Industry Linkages from Joint Production

Presented by: Xiang Ding (Georgetown University)

I develop a theory of joint production to quantify aggregate economies of scope. In US manufacturing data, increased export demand in one industry raises a firm’s sales in its other industries that share knowledge inputs like R&D and software. I estimate that knowledge inputs contribute to economies of scope through their scalability and partial non-rivalry within the firm. On average a 10 percent increase in output in one industry lowers prices in other industries by 0.4 percent. Such economies of scope manifest disproportionately among knowledge proximate industries and imply large spillover impacts of recent US-China trade policy on producer prices.

Jul 26

3:40 pm - 4:00 pm PDT

Break

Jul 26

4:00 pm - 4:50 pm PDT

Weathering the Storm: Supply Chains and Climate Risk

Presented by: Juanma Castro-Vincenzi (Harvard University)
Gaurav Khanna (University of California, San Diego), Nitya Pandalai-Nayar (University of Texas at Austin), and Nicolas Morales (Federal Reserve Bank of Richmond)

We characterize how firms structure supply chains under climate risk. Using new data on the universe of firm-to-firm transactions from an Indian state, we show that f irms diversify sourcing locations, and suppliers exposed to climate risk charge lower prices. Our event-study analysis finds that firms with suppliers in flood-affected districts experience a decline in inputs lasting two months, followed by a return to original suppliers. We develop a general equilibrium model of firm input sourcing under climate risk. Firms diversify identical inputs from suppliers across space, trading off the probability of a climate shock against higher input costs. We quantify the model using data on 271 Indian districts, showing real wages vary across space and are correlated with geography and productivity. Wages are inversely correlated with sourcing risk, giving rise to a cost minimization-resilience tradeoff. Supply chain diversification unambiguously reduces real wage volatility, but ambiguously affects their levels, as diversification may come with higher input costs. While diversification helps mitigate climate risk, it exacerbates the distributional effects of climate change by reducing wages in regions prone to more frequent shocks.

Jul 26

4:50 pm - 5:10 pm PDT

Break

Jul 26

5:10 pm - 6:00 pm PDT

Navigating the Waves of Global Shipping: Drivers and Aggregate Implications

Presented by: Fernando Leibovici (Federal Reserve Bank of St Louis)
Jason Dunn (Federal Reserve Bank of St. Louis)

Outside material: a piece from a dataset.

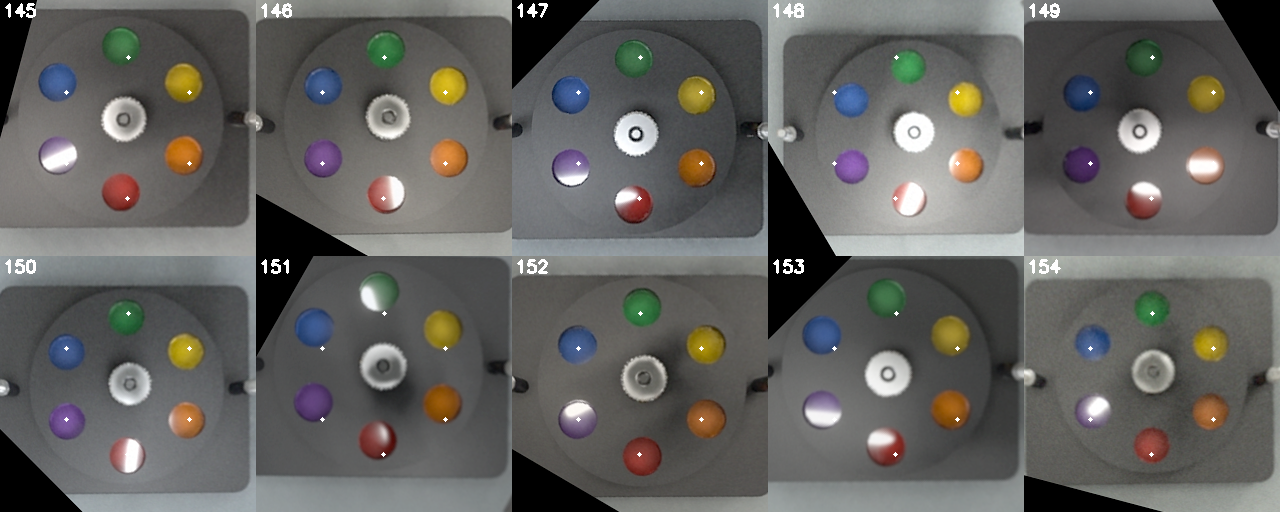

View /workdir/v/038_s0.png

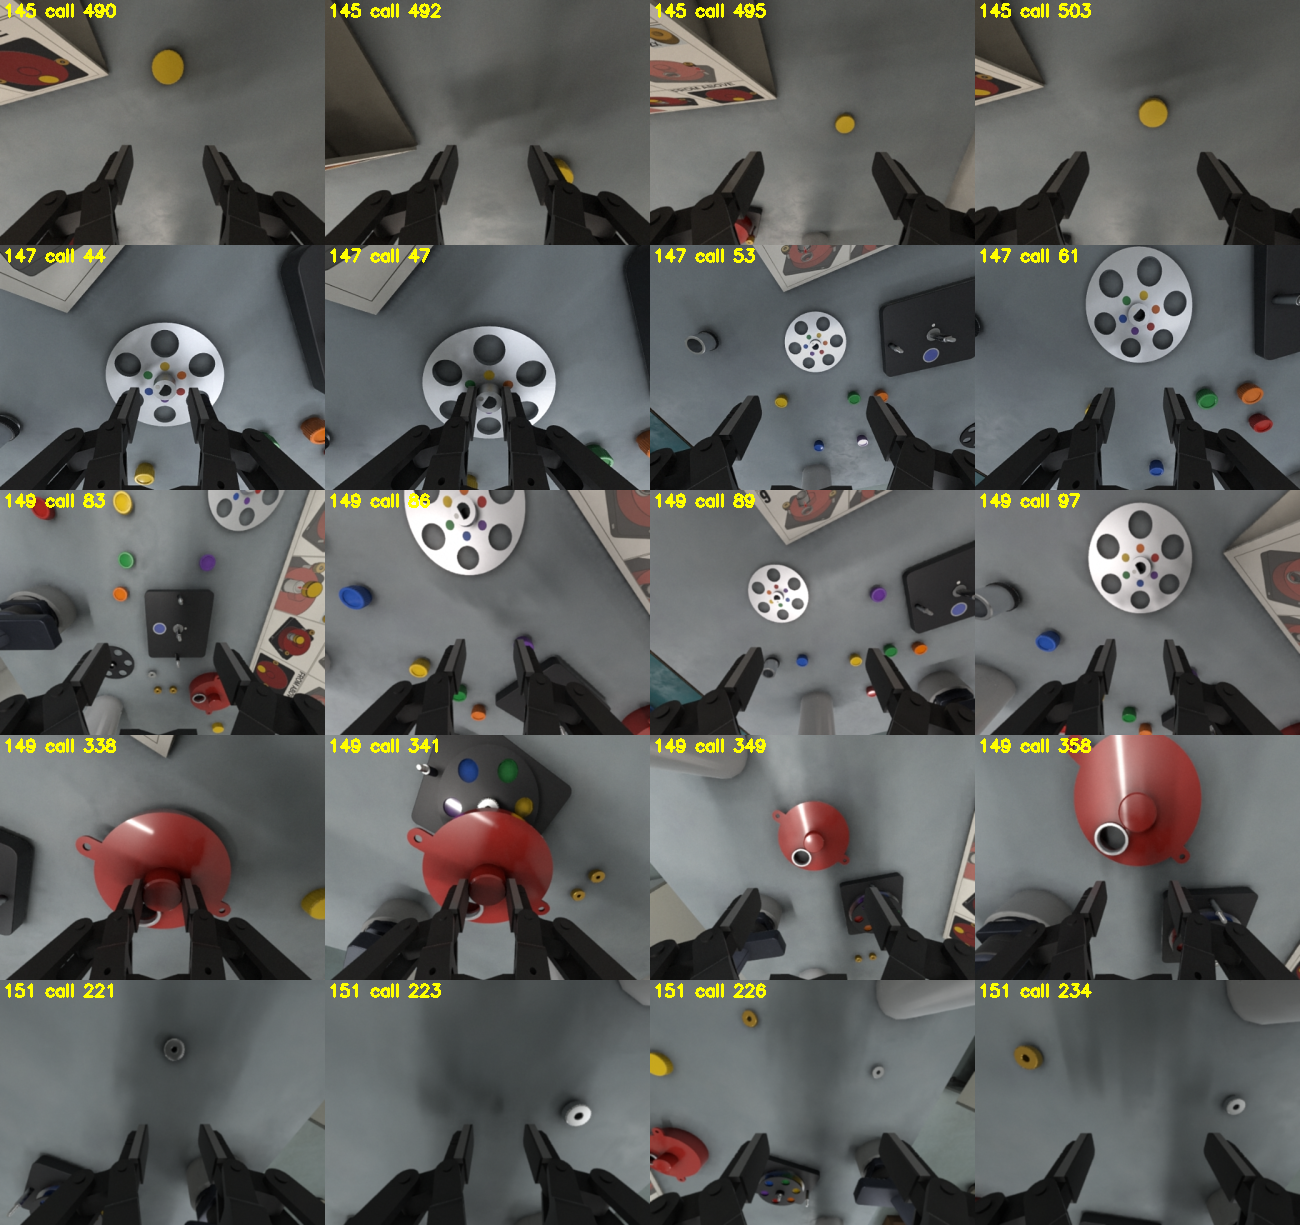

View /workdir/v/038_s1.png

This paper studies the drivers of global shipping dynamics and their aggregate implications. We document novel evidence on the dynamics of global shipping supply, demand, and costs. Motivated by this evidence, we set up a dynamic model of international trade with a global shipping market where shipping firms and importers endogenously determine shipping supply and costs. We find the model successfully accounts for the dynamics of global shipping observed in the aftermath of COVID-19 as well as at business cycle frequencies. We find that accounting for global shipping is critical for the dynamics of aggregate economic activity.